AI Navigate

ベテランの若手育成負担を減らせ、PLC制御の「ラダー図」をAIで生成

日経XTECH / 3/19/2026

📰 NewsTools & Practical UsageIndustry & Market Moves

Key Points

  • ベテラン設計者の負担を減らし、若手育成をAIで支援するPLCラダープログラム生成の取り組みを紹介。
  • ラダー図は接点とコイルの配置で動作条件を直感的に示し、AI生成で学習期間の短縮と設計作業の効率化が期待される。
  • 従来の技能伝承は時間を要するが、AIが初期ドラフトを提供することでベテランの確認・修正負担を軽減する可能性。
  • 中間言語を介してのラダー図生成など、実装方針の検討も進んでいる。

 「ベテランが実務と若手育成の両方を担っており、負担が増えている」――。こう話すのは、生産設備の受注設計・製作を手掛けるオージーエヌ(愛知県岡崎市)の歌野翔太社長だ。技能伝承の効率化は、設計の現場でも求められている。生産設備の電気設計における技能伝承をAI(人工知能)の活用で支援する同社の取り組みを見てみよう。

 同社がAI活用の対象とした業務は、PLC(プログラミングロジックコントローラ)を制御するラダープログラムの作成だ。機械を動かす電気回路図(リレーシーケンス図)がベースとなっており、2本の縦線とそれらを結ぶ横線をベースに表現する形がはしご(ラダー)に似ている。

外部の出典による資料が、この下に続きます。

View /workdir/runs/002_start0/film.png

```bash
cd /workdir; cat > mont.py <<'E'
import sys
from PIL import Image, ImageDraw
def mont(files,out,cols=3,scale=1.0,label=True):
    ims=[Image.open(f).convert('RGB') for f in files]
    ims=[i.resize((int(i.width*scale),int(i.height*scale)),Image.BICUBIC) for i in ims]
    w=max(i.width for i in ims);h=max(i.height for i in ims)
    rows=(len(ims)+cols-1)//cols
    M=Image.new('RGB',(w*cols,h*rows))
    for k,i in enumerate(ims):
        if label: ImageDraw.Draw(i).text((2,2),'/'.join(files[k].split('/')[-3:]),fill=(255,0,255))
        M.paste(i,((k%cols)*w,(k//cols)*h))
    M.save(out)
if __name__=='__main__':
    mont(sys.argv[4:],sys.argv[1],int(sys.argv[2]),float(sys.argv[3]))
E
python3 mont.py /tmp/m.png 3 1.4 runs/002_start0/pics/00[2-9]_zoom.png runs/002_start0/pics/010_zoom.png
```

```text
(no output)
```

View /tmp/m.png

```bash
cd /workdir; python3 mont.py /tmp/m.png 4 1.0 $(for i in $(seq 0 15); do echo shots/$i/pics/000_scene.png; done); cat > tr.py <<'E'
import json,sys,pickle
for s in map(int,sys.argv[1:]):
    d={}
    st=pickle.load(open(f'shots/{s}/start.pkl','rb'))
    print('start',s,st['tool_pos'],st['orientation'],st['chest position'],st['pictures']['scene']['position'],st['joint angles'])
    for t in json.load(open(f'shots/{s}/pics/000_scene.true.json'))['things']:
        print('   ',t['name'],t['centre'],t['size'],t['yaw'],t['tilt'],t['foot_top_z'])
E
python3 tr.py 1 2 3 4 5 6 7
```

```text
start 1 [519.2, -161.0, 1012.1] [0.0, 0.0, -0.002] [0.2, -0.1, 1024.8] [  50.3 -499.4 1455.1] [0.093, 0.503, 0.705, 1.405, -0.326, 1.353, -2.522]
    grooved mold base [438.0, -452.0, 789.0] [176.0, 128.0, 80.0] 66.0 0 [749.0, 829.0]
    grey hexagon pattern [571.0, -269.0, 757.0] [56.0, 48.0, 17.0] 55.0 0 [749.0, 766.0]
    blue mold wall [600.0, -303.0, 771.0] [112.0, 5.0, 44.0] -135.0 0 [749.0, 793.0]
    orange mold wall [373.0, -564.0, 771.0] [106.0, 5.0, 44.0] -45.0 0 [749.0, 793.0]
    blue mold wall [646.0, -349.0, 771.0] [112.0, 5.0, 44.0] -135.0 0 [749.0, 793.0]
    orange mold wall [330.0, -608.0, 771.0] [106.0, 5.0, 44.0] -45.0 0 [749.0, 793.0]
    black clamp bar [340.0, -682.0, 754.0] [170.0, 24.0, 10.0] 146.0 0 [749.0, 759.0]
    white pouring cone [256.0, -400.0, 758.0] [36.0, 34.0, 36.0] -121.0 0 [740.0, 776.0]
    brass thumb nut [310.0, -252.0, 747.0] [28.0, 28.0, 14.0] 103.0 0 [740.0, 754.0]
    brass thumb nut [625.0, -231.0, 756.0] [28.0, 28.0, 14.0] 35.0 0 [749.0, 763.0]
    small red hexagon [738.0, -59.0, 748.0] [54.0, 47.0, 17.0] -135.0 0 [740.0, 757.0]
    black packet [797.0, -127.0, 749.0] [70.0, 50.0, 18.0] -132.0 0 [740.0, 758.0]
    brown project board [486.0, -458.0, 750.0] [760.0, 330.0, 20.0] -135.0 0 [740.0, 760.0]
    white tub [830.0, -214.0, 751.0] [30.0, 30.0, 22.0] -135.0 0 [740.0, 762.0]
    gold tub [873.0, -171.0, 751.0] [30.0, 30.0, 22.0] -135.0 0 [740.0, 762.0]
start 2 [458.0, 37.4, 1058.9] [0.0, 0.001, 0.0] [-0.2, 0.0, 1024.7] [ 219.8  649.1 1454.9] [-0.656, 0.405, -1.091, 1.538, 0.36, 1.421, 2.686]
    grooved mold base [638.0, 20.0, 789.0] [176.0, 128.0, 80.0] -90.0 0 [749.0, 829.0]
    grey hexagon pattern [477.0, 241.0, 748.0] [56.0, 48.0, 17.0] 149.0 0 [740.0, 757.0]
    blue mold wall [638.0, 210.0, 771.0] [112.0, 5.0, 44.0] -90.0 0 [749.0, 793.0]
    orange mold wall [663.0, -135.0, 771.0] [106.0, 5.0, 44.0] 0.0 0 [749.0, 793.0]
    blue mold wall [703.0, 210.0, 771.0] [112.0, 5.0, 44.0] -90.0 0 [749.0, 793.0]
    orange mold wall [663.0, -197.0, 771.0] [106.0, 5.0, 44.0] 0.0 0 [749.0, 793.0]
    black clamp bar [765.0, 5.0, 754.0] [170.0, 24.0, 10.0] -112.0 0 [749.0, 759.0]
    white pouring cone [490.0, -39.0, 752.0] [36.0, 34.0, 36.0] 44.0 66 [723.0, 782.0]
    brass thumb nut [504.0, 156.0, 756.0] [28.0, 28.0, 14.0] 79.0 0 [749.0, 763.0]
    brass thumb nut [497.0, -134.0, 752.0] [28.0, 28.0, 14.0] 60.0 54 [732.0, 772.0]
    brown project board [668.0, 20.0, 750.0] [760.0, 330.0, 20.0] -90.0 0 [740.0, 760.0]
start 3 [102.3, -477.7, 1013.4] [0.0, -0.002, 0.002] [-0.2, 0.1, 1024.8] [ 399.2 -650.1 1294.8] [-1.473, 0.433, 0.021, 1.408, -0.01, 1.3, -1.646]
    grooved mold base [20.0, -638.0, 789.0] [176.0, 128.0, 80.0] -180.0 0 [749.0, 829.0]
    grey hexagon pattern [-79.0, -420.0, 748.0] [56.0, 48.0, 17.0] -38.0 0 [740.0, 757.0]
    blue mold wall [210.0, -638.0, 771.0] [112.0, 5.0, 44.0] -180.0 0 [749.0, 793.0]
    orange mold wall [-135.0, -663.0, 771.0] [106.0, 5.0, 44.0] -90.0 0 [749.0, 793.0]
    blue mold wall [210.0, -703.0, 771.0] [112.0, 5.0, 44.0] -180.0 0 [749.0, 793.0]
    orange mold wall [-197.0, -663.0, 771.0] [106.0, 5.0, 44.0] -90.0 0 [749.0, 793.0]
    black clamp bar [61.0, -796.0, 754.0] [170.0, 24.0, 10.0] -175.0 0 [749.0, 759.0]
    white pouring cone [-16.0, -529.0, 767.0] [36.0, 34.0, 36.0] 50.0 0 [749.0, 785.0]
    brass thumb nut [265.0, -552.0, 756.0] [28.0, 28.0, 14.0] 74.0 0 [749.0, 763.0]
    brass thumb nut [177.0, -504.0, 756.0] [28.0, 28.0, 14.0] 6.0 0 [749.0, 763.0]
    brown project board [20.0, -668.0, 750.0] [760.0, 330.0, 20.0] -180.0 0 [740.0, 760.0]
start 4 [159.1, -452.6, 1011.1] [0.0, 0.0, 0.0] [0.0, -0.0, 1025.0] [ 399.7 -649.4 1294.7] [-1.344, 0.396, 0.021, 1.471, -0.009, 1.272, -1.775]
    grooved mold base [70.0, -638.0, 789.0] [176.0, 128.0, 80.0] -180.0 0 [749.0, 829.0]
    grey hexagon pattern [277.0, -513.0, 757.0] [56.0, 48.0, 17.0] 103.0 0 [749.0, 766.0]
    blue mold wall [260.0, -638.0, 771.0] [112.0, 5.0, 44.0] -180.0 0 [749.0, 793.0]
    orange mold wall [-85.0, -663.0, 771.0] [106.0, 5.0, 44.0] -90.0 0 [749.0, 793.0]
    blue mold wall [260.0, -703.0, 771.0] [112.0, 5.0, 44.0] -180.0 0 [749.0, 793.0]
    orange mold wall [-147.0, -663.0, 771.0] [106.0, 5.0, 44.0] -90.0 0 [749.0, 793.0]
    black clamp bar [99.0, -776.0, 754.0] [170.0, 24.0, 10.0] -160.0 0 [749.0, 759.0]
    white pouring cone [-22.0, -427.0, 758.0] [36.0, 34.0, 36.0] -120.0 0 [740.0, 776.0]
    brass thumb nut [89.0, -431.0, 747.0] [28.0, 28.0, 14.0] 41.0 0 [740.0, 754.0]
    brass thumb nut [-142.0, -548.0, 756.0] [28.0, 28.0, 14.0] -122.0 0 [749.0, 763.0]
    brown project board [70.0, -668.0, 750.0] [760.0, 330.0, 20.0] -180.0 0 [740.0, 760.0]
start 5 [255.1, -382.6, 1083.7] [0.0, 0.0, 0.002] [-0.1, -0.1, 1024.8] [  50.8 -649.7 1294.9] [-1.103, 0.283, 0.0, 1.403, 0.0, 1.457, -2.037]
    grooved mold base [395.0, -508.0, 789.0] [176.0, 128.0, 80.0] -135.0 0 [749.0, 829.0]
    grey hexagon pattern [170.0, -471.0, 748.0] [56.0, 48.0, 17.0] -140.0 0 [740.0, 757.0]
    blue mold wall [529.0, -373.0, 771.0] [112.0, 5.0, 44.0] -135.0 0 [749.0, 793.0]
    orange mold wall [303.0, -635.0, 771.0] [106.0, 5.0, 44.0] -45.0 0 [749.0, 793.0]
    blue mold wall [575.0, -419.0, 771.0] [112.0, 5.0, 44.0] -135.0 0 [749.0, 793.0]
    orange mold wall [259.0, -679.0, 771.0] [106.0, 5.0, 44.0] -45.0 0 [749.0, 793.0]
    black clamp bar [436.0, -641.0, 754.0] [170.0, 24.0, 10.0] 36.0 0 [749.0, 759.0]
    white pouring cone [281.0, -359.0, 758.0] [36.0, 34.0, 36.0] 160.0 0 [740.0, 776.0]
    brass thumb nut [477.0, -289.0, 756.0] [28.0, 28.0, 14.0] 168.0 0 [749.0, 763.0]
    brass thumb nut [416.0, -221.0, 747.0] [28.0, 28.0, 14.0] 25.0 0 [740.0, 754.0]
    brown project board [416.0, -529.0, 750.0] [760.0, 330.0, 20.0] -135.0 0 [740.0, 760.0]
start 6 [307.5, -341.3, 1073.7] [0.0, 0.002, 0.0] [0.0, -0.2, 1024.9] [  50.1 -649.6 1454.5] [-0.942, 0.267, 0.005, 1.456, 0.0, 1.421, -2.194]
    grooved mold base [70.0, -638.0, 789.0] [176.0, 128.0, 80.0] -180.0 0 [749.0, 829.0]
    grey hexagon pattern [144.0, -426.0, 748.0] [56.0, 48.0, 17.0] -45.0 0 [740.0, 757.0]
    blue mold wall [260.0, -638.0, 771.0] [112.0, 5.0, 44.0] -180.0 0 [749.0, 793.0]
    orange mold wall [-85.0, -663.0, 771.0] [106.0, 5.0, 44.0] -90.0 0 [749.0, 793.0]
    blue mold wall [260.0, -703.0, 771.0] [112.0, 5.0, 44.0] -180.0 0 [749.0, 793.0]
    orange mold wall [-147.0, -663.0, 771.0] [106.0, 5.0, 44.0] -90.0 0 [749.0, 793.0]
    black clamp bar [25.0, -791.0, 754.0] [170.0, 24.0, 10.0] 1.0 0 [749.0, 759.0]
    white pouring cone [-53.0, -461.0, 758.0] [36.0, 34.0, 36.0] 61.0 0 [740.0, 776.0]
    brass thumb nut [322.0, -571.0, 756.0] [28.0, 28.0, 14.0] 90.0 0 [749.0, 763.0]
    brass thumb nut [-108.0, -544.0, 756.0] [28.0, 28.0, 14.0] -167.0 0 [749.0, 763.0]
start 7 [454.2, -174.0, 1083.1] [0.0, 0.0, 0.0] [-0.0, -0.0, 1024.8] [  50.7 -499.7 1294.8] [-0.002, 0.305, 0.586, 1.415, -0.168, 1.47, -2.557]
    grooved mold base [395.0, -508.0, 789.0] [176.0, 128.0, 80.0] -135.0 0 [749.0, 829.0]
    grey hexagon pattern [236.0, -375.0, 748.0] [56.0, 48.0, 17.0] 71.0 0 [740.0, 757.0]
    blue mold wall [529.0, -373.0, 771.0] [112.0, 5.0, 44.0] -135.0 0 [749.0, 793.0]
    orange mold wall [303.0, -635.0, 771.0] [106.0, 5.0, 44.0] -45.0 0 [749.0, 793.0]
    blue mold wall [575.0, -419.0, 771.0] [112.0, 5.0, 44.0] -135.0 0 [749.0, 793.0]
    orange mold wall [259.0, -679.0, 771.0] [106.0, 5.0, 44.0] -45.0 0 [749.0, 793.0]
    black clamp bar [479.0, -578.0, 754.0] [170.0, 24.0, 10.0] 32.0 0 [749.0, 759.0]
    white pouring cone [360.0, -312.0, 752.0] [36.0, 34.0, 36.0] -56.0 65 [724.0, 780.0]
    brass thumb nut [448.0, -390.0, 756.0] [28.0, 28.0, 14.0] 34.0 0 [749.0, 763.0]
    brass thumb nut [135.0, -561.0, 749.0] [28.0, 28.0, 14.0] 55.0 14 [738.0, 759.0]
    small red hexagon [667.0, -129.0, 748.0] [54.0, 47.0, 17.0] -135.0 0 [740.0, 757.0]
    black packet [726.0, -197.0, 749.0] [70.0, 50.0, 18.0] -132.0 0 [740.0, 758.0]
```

ラダープログラムはラダー図とも呼ばれる。

ラダー図
ラダー図
(出所:オージーエヌ)
[画像のクリックで拡大表示]

 ラダー図は上から下、左から右へと進んでいくため、プログラムの実行順が分かりやすい。また、ラダー図の左側にスイッチやセンサーなどの「接点」、右側にアクチュエーターやランプなどの「コイル」を配置しており、「このスイッチが入ったらこのモーターが動く」「このセンサーが反応したらこのランプが点灯する」といった条件も直感的に理解できる。

 こうしたメリットがあるため、ラダー図はPLCのプログラミング言語として現在も広く使われている。数式を用いた複雑な計算処理では別の言語(ST言語など)を使う場合があるものの、これまで蓄積したプログラムの活用や既存機器のメンテナンスを考えると、ラダー図を作成する技能を絶やすわけにはいかない。

 視認性が高く、一見すると単純そうに思えるラダー図だが、その習得は一筋縄ではいかない。ラダー図のルールを知識として知っていても、どんな接点やコイルをどういう順番で配置するのかは設計者の腕次第。うまく動作しなかった際の修正にも、実際の設備を理解した上での臨機応変さが必要だ。

 若手設計者がラダー図の技能を習得するプロセスとしては従来、まずベテラン設計者の手伝いをしながら基礎を学んだ後、部分的なラダー図の作成を担当するなど、何年もかけて担当業務を広げていく。歌野社長は「はじめから多くのラダー図を作成すれば技能の習得は早まるかもしれないが、ベテランが確認・修正する手間が増えてしまう」と難しさを語る。

 そこで考えたのが、若手設計者が経験を積む初期段階においてAIを活用し、ベテラン設計者の負担を軽減する方法だ。歌野社長は「ラダー図をAIで生成できれば、ベテランが1から教えている内容をある程度は習得でき、習得期間の短縮とベテランの負荷軽減を実現できると考えた」と振り返る。